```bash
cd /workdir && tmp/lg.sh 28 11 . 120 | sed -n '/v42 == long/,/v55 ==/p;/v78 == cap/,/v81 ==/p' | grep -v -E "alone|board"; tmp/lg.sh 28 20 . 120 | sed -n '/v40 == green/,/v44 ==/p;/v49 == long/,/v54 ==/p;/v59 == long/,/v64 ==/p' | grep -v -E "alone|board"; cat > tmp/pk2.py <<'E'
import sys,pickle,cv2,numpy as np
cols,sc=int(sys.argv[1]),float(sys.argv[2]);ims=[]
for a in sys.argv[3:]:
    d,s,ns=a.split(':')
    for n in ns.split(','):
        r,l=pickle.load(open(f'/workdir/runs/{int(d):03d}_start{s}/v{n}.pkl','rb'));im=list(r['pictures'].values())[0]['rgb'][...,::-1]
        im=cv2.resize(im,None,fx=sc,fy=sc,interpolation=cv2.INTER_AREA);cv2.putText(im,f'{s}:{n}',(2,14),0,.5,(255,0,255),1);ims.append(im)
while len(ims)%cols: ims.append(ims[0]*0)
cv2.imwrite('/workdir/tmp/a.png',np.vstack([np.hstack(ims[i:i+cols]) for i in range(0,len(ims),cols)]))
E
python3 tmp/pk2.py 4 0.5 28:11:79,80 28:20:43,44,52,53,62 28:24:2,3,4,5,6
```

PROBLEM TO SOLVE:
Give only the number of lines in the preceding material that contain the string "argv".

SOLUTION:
2